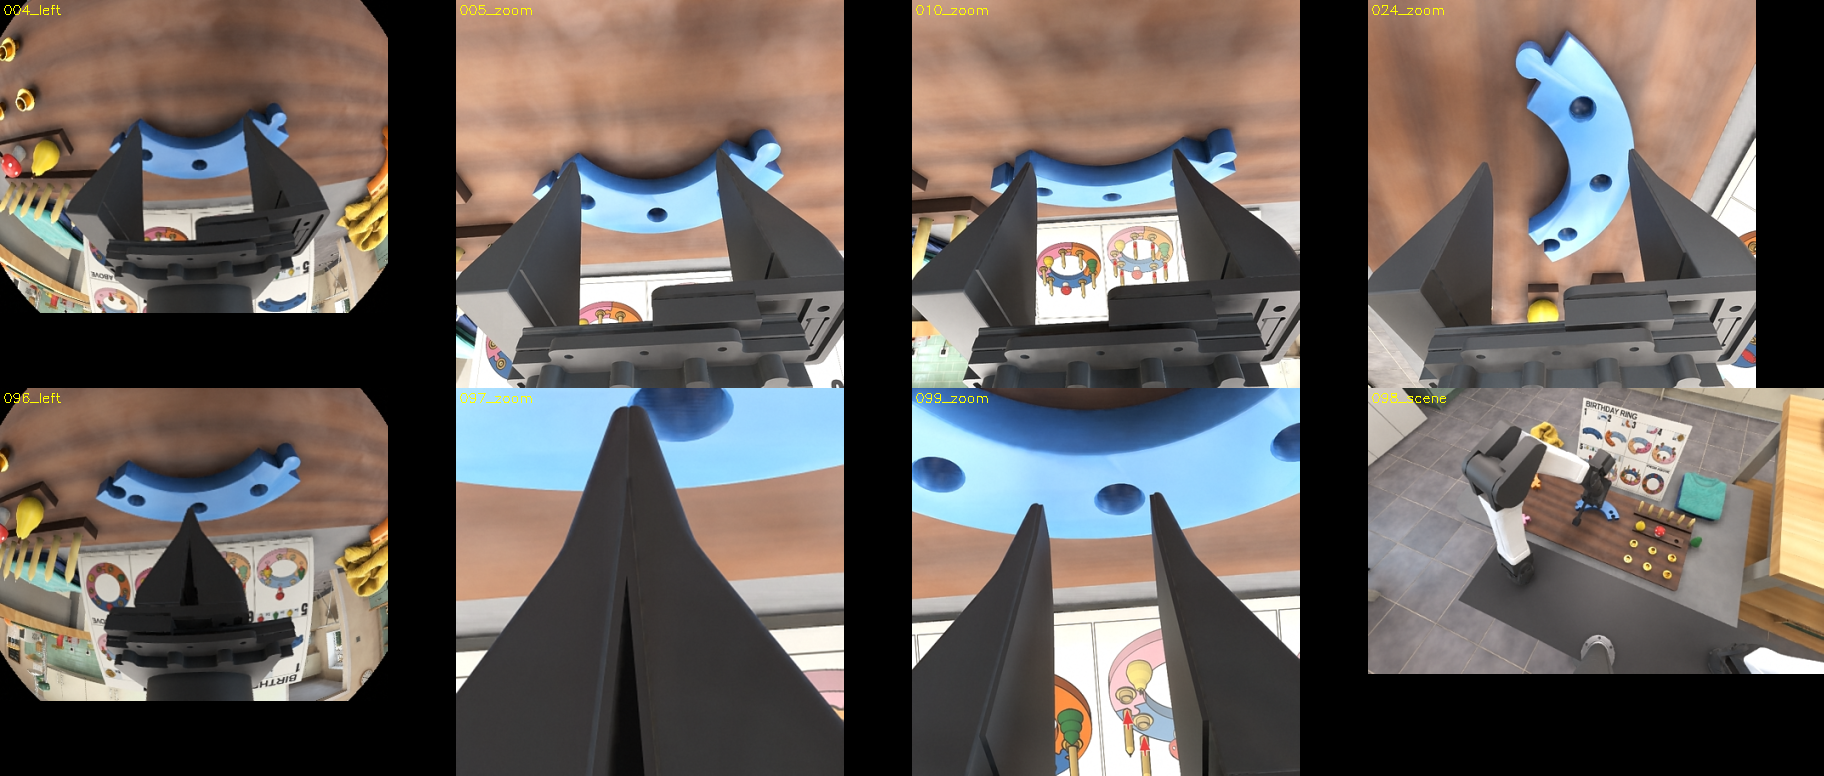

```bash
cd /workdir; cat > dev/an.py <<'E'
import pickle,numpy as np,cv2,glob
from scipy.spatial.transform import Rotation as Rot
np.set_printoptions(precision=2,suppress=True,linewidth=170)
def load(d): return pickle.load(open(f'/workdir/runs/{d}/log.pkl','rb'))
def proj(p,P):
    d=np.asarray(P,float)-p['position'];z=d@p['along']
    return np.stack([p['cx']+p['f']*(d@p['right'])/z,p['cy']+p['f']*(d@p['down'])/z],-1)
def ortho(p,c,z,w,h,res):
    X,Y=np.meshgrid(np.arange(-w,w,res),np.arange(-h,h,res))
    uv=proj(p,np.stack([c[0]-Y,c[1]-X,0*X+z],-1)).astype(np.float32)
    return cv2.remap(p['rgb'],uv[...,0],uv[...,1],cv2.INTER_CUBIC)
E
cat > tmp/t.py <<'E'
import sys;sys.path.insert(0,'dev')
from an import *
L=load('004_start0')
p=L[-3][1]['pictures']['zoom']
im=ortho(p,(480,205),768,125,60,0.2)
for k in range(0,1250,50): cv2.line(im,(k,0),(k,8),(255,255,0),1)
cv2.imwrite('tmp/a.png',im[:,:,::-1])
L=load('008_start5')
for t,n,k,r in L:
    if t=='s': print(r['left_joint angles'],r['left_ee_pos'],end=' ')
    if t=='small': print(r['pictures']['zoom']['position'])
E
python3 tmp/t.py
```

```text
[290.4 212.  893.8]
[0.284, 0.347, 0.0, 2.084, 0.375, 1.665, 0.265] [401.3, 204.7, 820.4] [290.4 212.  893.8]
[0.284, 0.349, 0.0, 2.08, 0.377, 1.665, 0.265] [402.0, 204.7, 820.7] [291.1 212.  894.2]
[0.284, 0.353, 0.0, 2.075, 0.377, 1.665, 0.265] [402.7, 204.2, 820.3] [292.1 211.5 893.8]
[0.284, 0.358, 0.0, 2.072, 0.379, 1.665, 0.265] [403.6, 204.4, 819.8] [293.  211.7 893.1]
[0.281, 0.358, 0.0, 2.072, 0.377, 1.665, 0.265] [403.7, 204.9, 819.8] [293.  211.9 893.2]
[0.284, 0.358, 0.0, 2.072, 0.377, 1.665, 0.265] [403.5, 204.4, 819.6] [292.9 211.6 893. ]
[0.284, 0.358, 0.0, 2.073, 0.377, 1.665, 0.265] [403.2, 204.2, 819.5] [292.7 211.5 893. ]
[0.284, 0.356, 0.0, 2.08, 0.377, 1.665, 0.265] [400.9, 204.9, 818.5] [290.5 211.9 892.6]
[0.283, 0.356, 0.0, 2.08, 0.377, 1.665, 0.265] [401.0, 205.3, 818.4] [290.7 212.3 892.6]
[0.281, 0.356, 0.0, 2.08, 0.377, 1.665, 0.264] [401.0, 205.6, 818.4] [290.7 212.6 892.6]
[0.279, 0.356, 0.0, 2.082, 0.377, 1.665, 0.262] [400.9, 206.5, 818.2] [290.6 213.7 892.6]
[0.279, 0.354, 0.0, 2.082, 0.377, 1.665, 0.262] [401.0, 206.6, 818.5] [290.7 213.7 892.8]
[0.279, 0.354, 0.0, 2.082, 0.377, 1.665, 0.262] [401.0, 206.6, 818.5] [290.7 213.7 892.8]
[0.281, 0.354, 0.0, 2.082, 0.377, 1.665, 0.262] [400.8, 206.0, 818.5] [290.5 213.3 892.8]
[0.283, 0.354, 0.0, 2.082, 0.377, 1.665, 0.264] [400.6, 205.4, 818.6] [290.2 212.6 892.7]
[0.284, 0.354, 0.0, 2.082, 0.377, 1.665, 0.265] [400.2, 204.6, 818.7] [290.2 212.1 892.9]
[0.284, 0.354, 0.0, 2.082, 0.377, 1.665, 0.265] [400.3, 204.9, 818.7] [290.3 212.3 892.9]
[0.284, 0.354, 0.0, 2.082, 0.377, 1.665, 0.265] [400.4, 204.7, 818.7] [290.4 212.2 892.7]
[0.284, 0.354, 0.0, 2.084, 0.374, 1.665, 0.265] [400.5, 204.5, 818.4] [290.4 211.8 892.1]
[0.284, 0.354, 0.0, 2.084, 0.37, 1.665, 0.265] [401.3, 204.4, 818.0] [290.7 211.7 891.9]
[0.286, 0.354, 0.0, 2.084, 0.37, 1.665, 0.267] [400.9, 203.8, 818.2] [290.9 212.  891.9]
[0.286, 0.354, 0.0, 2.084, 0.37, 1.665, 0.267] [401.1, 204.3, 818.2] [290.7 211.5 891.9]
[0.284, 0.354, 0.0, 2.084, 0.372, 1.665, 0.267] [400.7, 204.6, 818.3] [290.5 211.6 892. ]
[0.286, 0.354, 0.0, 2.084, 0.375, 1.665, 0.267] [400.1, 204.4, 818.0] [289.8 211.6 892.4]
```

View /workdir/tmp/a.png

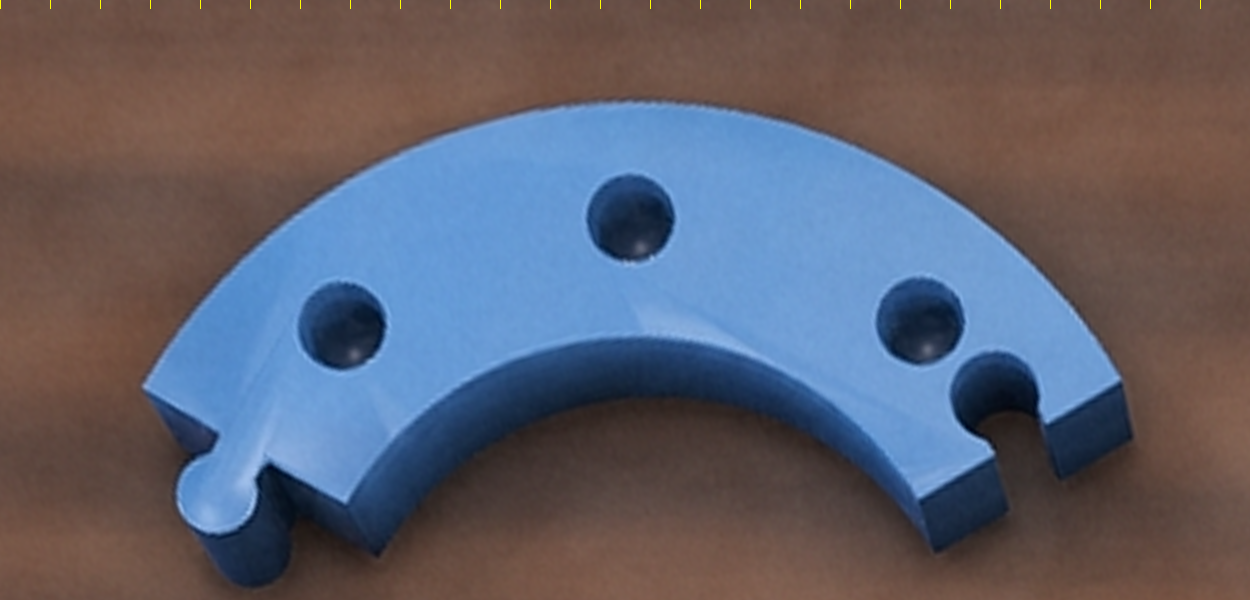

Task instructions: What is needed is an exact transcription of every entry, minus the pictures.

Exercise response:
```bash
cd /workdir; cat > dev/an.py <<'E'
import pickle,numpy as np,cv2,glob
from scipy.spatial.transform import Rotation as Rot
np.set_printoptions(precision=2,suppress=True,linewidth=170)
def load(d): return pickle.load(open(f'/workdir/runs/{d}/log.pkl','rb'))
def proj(p,P):
    d=np.asarray(P,float)-p['position'];z=d@p['along']
    return np.stack([p['cx']+p['f']*(d@p['right'])/z,p['cy']+p['f']*(d@p['down'])/z],-1)
def ortho(p,c,z,w,h,res):
    X,Y=np.meshgrid(np.arange(-w,w,res),np.arange(-h,h,res))
    uv=proj(p,np.stack([c[0]-Y,c[1]-X,0*X+z],-1)).astype(np.float32)
    return cv2.remap(p['rgb'],uv[...,0],uv[...,1],cv2.INTER_CUBIC)
E
cat > tmp/t.py <<'E'
import sys;sys.path.insert(0,'dev')
from an import *
L=load('004_start0')
p=L[-3][1]['pictures']['zoom']
im=ortho(p,(480,205),768,125,60,0.2)
for k in range(0,1250,50): cv2.line(im,(k,0),(k,8),(255,255,0),1)
cv2.imwrite('tmp/a.png',im[:,:,::-1])
L=load('008_start5')
for t,n,k,r in L:
    if t=='s': print(r['left_joint angles'],r['left_ee_pos'],end=' ')
    if t=='small': print(r['pictures']['zoom']['position'])
E
python3 tmp/t.py
```

```text
[290.4 212.  893.8]
[0.284, 0.347, 0.0, 2.084, 0.375, 1.665, 0.265] [401.3, 204.7, 820.4] [290.4 212.  893.8]
[0.284, 0.349, 0.0, 2.08, 0.377, 1.665, 0.265] [402.0, 204.7, 820.7] [291.1 212.  894.2]
[0.284, 0.353, 0.0, 2.075, 0.377, 1.665, 0.265] [402.7, 204.2, 820.3] [292.1 211.5 893.8]
[0.284, 0.358, 0.0, 2.072, 0.379, 1.665, 0.265] [403.6, 204.4, 819.8] [293.  211.7 893.1]
[0.281, 0.358, 0.0, 2.072, 0.377, 1.665, 0.265] [403.7, 204.9, 819.8] [293.  211.9 893.2]
[0.284, 0.358, 0.0, 2.072, 0.377, 1.665, 0.265] [403.5, 204.4, 819.6] [292.9 211.6 893. ]
[0.284, 0.358, 0.0, 2.073, 0.377, 1.665, 0.265] [403.2, 204.2, 819.5] [292.7 211.5 893. ]
[0.284, 0.356, 0.0, 2.08, 0.377, 1.665, 0.265] [400.9, 204.9, 818.5] [290.5 211.9 892.6]
[0.283, 0.356, 0.0, 2.08, 0.377, 1.665, 0.265] [401.0, 205.3, 818.4] [290.7 212.3 892.6]
[0.281, 0.356, 0.0, 2.08, 0.377, 1.665, 0.264] [401.0, 205.6, 818.4] [290.7 212.6 892.6]
[0.279, 0.356, 0.0, 2.082, 0.377, 1.665, 0.262] [400.9, 206.5, 818.2] [290.6 213.7 892.6]
[0.279, 0.354, 0.0, 2.082, 0.377, 1.665, 0.262] [401.0, 206.6, 818.5] [290.7 213.7 892.8]
[0.279, 0.354, 0.0, 2.082, 0.377, 1.665, 0.262] [401.0, 206.6, 818.5] [290.7 213.7 892.8]
[0.281, 0.354, 0.0, 2.082, 0.377, 1.665, 0.262] [400.8, 206.0, 818.5] [290.5 213.3 892.8]
[0.283, 0.354, 0.0, 2.082, 0.377, 1.665, 0.264] [400.6, 205.4, 818.6] [290.2 212.6 892.7]
[0.284, 0.354, 0.0, 2.082, 0.377, 1.665, 0.265] [400.2, 204.6, 818.7] [290.2 212.1 892.9]
[0.284, 0.354, 0.0, 2.082, 0.377, 1.665, 0.265] [400.3, 204.9, 818.7] [290.3 212.3 892.9]
[0.284, 0.354, 0.0, 2.082, 0.377, 1.665, 0.265] [400.4, 204.7, 818.7] [290.4 212.2 892.7]
[0.284, 0.354, 0.0, 2.084, 0.374, 1.665, 0.265] [400.5, 204.5, 818.4] [290.4 211.8 892.1]
[0.284, 0.354, 0.0, 2.084, 0.37, 1.665, 0.265] [401.3, 204.4, 818.0] [290.7 211.7 891.9]
[0.286, 0.354, 0.0, 2.084, 0.37, 1.665, 0.267] [400.9, 203.8, 818.2] [290.9 212.  891.9]
[0.286, 0.354, 0.0, 2.084, 0.37, 1.665, 0.267] [401.1, 204.3, 818.2] [290.7 211.5 891.9]
[0.284, 0.354, 0.0, 2.084, 0.372, 1.665, 0.267] [400.7, 204.6, 818.3] [290.5 211.6 892. ]
[0.286, 0.354, 0.0, 2.084, 0.375, 1.665, 0.267] [400.1, 204.4, 818.0] [289.8 211.6 892.4]
```

View /workdir/tmp/a.png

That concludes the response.